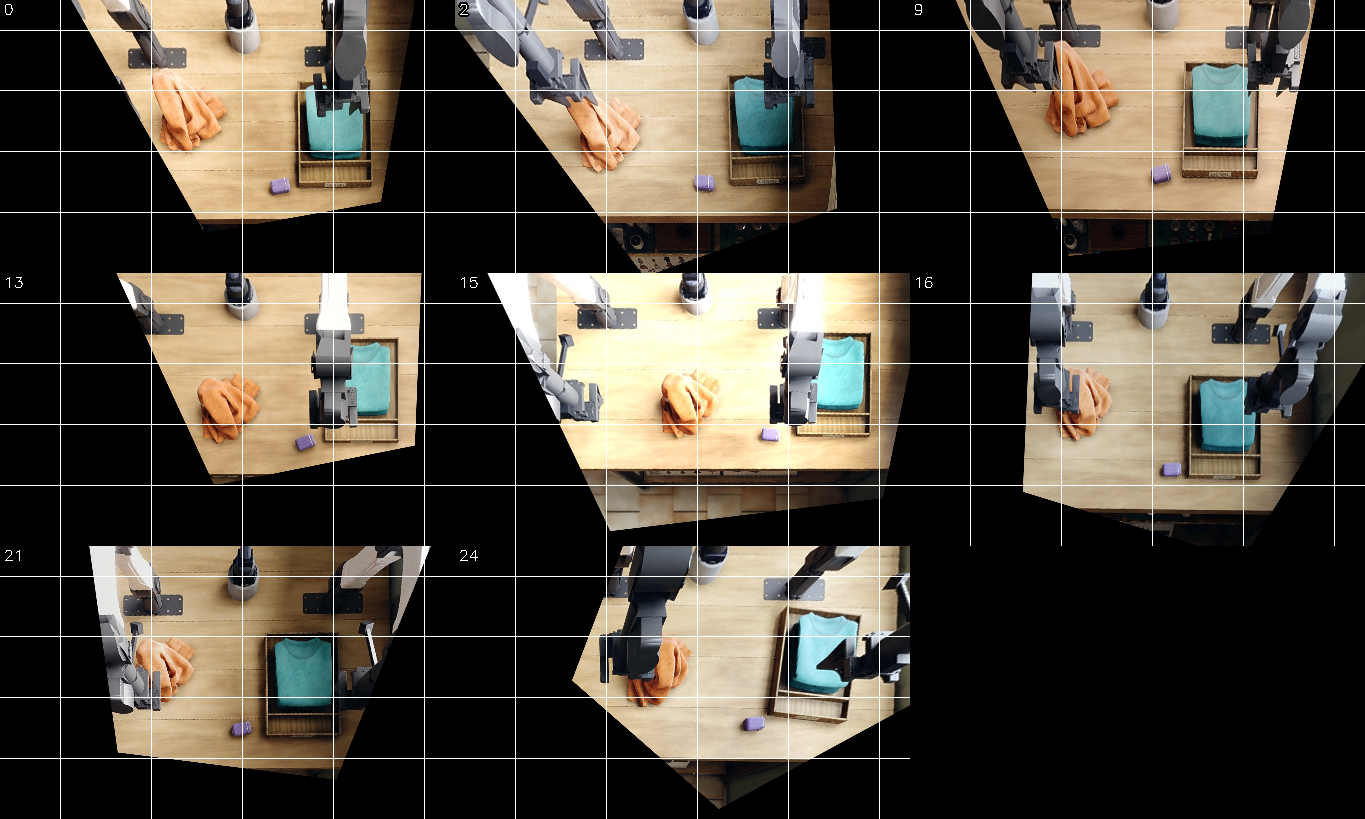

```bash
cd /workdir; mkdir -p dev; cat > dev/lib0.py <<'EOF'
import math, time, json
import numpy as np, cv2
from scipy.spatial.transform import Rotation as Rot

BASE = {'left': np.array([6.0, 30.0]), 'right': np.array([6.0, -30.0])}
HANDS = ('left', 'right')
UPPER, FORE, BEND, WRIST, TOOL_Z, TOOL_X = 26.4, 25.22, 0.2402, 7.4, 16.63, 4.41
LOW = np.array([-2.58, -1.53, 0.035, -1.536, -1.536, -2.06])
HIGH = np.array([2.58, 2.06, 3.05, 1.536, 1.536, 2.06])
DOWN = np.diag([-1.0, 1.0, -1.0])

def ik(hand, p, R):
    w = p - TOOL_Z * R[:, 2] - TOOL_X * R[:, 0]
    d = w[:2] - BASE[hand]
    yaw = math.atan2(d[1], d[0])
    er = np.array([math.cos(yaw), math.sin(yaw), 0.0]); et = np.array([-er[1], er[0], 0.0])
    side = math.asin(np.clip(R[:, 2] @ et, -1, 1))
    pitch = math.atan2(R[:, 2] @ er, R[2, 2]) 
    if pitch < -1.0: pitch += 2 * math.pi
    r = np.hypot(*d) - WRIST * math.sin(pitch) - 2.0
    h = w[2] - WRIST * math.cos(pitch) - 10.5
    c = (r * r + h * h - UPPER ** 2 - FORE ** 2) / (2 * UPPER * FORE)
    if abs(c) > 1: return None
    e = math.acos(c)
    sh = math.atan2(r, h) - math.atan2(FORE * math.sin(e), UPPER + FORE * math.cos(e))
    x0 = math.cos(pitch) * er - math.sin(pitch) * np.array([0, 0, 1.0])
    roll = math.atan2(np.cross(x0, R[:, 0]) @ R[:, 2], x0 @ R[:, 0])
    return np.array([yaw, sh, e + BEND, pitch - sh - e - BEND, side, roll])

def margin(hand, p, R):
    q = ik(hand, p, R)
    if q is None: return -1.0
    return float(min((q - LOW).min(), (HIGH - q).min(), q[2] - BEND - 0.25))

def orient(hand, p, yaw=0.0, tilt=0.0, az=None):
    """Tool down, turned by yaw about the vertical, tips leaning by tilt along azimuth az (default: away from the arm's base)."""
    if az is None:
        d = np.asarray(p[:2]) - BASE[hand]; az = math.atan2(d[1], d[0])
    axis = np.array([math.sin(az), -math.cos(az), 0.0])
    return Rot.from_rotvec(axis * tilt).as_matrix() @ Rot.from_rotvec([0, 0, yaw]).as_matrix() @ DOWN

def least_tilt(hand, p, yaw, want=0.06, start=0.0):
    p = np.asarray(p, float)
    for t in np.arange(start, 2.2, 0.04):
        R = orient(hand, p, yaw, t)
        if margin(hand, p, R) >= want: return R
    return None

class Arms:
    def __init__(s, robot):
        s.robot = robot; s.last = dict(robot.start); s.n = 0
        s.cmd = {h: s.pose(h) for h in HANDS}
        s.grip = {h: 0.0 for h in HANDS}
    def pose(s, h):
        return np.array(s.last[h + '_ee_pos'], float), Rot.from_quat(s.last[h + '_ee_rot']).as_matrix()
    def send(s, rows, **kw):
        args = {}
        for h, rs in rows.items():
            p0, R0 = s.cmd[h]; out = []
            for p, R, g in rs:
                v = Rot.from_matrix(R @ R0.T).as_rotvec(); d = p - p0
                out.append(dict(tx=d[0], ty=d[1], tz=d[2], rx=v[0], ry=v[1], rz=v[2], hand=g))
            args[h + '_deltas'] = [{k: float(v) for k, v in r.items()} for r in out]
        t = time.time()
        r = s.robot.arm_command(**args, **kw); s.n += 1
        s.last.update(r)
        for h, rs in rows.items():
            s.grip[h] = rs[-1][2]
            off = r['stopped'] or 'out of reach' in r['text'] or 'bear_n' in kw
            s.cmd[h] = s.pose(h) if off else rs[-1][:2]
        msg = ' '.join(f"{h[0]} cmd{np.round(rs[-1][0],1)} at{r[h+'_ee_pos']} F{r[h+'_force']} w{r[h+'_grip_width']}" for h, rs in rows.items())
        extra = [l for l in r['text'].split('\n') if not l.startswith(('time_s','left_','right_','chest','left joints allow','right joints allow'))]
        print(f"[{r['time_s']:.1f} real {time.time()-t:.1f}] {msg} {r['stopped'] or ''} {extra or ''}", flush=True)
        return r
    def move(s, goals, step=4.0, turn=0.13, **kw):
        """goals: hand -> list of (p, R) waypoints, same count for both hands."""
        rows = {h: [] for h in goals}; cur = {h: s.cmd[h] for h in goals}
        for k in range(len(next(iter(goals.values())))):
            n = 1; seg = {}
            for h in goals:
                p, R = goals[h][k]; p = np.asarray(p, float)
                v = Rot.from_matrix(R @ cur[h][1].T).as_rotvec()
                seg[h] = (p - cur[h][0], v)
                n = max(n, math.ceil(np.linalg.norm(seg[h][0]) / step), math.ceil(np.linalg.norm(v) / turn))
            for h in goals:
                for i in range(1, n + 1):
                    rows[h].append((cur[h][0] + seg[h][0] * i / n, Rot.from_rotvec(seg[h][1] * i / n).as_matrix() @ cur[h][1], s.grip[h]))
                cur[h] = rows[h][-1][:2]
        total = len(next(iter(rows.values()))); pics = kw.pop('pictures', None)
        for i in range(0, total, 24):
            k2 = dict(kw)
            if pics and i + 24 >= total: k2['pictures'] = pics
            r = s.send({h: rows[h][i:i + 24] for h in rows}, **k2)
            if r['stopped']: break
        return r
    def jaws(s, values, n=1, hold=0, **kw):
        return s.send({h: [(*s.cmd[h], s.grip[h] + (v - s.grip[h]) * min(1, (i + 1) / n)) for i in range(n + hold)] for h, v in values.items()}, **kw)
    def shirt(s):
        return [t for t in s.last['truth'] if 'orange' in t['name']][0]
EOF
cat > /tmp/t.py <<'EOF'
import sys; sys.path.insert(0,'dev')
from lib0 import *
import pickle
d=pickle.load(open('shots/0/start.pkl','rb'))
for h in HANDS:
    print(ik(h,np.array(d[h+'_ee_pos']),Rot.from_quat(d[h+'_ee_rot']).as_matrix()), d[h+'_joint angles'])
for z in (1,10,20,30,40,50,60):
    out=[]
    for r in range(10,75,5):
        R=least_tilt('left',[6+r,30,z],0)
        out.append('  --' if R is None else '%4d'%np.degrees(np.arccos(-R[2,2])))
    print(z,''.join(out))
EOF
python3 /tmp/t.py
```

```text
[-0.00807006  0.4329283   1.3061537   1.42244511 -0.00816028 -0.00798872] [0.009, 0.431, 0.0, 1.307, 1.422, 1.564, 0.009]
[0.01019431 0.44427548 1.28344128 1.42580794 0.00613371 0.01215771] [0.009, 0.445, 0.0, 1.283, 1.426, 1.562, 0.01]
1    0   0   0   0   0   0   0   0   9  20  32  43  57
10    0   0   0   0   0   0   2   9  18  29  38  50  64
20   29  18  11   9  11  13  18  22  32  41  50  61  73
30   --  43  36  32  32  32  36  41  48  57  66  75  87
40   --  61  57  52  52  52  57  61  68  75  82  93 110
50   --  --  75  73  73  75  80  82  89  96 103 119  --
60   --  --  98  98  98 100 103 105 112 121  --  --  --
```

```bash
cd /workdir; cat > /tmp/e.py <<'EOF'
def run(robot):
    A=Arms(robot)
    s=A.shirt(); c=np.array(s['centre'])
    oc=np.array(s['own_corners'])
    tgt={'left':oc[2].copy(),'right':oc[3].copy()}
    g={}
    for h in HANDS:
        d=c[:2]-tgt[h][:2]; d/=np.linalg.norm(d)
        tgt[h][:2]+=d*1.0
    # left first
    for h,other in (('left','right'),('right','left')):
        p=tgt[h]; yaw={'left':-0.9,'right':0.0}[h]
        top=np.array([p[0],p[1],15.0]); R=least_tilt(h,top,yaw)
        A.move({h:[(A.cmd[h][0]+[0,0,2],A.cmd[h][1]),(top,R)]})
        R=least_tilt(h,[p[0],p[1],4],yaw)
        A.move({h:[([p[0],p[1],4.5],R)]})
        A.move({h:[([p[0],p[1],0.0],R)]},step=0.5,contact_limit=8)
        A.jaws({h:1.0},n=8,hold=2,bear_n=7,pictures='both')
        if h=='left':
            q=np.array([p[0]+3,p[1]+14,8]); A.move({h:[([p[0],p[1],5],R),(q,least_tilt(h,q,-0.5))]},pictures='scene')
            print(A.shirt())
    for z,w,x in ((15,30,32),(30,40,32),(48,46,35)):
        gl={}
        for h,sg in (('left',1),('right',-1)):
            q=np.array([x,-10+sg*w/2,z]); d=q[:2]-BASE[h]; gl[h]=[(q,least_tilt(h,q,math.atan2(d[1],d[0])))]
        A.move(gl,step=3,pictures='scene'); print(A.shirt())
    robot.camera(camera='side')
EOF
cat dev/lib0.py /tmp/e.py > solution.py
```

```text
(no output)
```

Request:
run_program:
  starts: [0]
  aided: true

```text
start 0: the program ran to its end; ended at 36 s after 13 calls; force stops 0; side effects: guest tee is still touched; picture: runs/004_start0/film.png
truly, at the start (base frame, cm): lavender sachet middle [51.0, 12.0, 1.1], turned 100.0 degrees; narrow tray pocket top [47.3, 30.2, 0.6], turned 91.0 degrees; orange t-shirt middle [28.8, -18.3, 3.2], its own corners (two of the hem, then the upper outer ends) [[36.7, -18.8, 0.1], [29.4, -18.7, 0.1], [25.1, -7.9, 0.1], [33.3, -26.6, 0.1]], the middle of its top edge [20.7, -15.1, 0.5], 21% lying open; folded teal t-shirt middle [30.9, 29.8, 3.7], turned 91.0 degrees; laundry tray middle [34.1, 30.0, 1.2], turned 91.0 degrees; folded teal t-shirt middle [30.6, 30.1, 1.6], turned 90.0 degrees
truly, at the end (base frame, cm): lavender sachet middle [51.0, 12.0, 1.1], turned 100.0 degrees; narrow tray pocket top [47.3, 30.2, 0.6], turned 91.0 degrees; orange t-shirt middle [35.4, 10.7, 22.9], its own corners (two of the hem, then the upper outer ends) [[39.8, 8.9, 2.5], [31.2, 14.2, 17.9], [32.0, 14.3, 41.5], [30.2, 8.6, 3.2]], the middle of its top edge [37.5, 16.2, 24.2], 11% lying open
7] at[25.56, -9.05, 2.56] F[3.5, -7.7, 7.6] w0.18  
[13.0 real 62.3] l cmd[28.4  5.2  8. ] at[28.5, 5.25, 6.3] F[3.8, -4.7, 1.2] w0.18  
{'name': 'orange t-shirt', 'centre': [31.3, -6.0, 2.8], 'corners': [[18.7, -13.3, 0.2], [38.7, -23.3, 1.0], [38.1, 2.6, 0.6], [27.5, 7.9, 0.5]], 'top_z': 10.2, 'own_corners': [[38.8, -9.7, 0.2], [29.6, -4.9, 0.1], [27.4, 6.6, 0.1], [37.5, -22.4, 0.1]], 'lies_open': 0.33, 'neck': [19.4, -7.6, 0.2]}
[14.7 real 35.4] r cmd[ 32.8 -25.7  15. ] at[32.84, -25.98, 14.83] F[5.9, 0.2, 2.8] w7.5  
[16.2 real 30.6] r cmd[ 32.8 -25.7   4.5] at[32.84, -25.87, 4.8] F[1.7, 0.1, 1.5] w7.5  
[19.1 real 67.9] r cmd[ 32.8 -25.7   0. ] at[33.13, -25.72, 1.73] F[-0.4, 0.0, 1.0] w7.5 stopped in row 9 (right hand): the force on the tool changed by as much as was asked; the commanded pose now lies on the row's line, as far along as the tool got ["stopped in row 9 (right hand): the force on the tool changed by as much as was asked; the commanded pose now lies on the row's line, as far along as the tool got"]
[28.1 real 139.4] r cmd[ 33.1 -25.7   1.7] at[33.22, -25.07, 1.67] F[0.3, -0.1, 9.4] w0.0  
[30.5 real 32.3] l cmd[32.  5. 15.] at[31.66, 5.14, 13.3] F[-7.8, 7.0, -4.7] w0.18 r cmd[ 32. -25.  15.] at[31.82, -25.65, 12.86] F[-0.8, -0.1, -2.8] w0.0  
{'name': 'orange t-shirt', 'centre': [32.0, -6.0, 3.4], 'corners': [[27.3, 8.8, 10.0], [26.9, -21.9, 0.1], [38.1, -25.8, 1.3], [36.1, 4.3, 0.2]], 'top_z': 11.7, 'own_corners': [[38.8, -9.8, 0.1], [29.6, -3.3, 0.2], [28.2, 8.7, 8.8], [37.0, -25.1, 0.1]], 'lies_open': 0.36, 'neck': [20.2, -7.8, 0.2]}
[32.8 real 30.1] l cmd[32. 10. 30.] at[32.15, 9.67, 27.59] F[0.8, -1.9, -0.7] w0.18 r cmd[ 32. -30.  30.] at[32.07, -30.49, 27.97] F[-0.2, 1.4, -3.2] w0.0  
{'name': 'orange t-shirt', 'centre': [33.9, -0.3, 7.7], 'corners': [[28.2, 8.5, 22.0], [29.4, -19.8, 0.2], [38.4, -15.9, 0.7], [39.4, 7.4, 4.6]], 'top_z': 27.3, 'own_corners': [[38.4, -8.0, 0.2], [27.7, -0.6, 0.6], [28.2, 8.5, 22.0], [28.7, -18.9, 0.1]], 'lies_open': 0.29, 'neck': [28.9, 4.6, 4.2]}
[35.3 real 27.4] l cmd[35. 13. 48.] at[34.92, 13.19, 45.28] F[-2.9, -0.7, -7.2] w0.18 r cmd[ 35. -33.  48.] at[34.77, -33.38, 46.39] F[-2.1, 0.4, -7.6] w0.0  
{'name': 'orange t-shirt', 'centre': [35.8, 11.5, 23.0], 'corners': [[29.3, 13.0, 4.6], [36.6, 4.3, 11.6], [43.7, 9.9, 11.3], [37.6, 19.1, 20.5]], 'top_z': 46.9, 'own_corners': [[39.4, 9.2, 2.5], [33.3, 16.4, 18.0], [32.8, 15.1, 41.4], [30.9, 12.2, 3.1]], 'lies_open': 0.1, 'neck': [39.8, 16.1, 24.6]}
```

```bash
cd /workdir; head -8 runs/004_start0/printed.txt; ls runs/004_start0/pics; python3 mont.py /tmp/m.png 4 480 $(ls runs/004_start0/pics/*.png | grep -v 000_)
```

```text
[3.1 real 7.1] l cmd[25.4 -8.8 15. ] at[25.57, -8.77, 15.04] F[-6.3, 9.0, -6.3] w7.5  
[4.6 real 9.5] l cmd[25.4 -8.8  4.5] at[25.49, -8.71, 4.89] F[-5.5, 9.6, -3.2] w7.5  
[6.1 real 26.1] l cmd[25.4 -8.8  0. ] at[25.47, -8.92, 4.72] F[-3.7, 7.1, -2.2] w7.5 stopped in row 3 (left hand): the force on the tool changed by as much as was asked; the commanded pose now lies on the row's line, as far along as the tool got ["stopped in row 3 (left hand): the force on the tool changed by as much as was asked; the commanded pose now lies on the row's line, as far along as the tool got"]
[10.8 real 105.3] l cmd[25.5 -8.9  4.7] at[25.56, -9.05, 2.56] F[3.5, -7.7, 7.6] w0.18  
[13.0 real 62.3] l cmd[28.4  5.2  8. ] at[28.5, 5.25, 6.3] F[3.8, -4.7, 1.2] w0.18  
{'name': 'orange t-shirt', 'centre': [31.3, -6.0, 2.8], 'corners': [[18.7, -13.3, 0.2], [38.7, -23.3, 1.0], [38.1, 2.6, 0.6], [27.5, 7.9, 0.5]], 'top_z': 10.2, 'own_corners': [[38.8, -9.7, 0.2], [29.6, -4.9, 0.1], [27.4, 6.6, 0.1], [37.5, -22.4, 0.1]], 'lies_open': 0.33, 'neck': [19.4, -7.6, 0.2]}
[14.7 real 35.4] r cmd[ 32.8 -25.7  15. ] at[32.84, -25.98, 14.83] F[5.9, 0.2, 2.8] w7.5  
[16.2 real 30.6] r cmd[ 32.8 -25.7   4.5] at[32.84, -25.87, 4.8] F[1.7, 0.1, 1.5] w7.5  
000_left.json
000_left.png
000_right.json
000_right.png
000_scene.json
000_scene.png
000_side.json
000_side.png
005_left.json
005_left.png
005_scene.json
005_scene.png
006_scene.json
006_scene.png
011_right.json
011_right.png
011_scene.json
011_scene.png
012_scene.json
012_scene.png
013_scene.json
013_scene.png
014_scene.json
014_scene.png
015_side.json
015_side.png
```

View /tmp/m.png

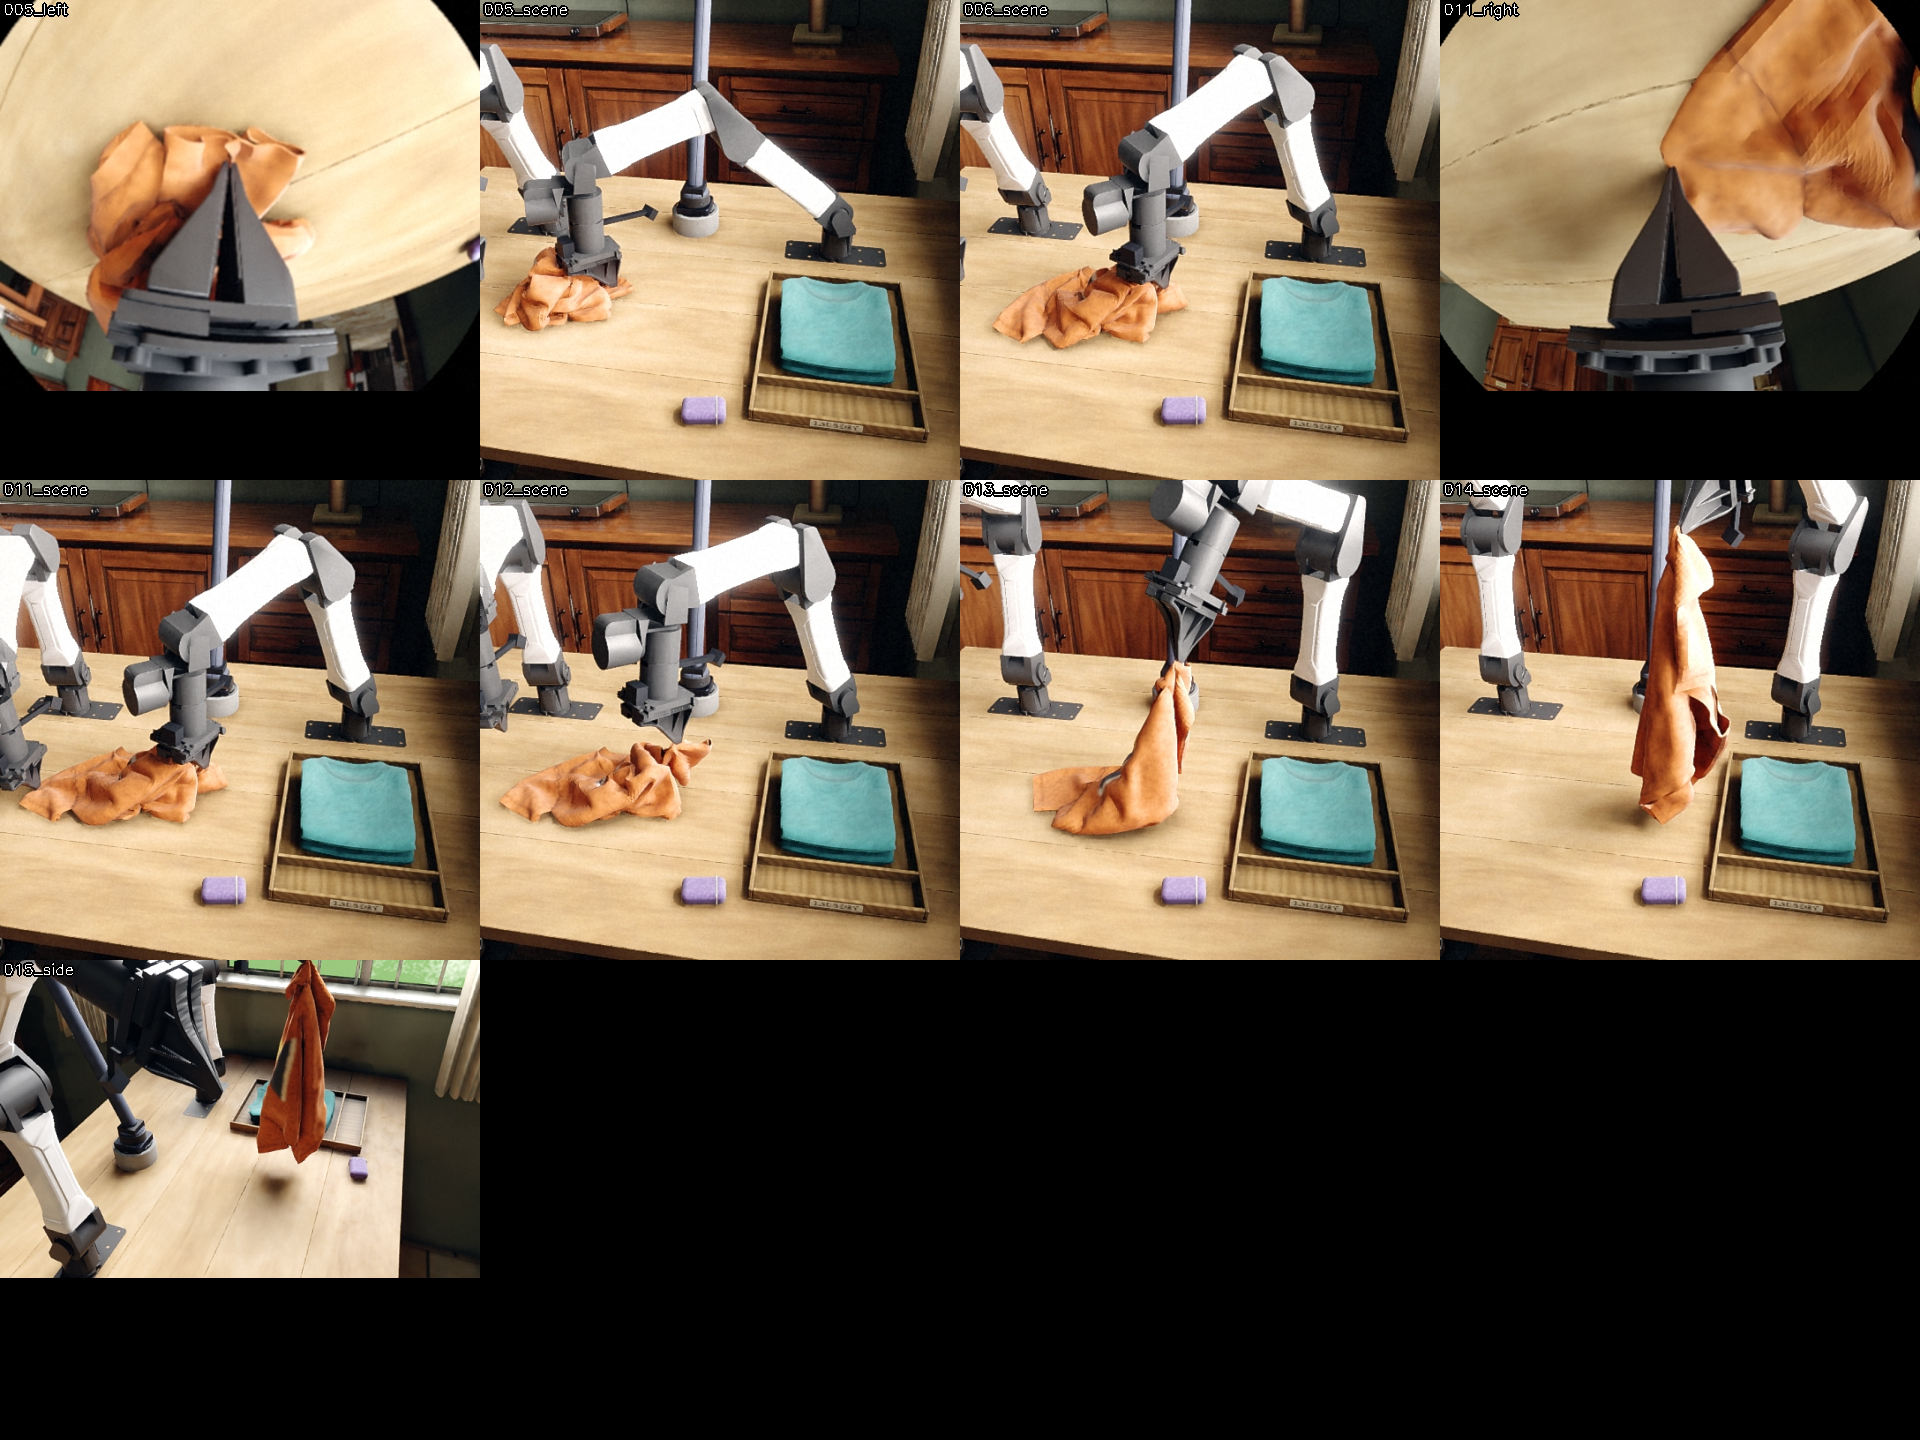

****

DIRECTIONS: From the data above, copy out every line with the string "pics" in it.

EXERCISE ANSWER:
        total = len(next(iter(rows.values()))); pics = kw.pop('pictures', None)
            if pics and i + 24 >= total: k2['pictures'] = pics
cd /workdir; head -8 runs/004_start0/printed.txt; ls runs/004_start0/pics; python3 mont.py /tmp/m.png 4 480 $(ls runs/004_start0/pics/*.png | grep -v 000_)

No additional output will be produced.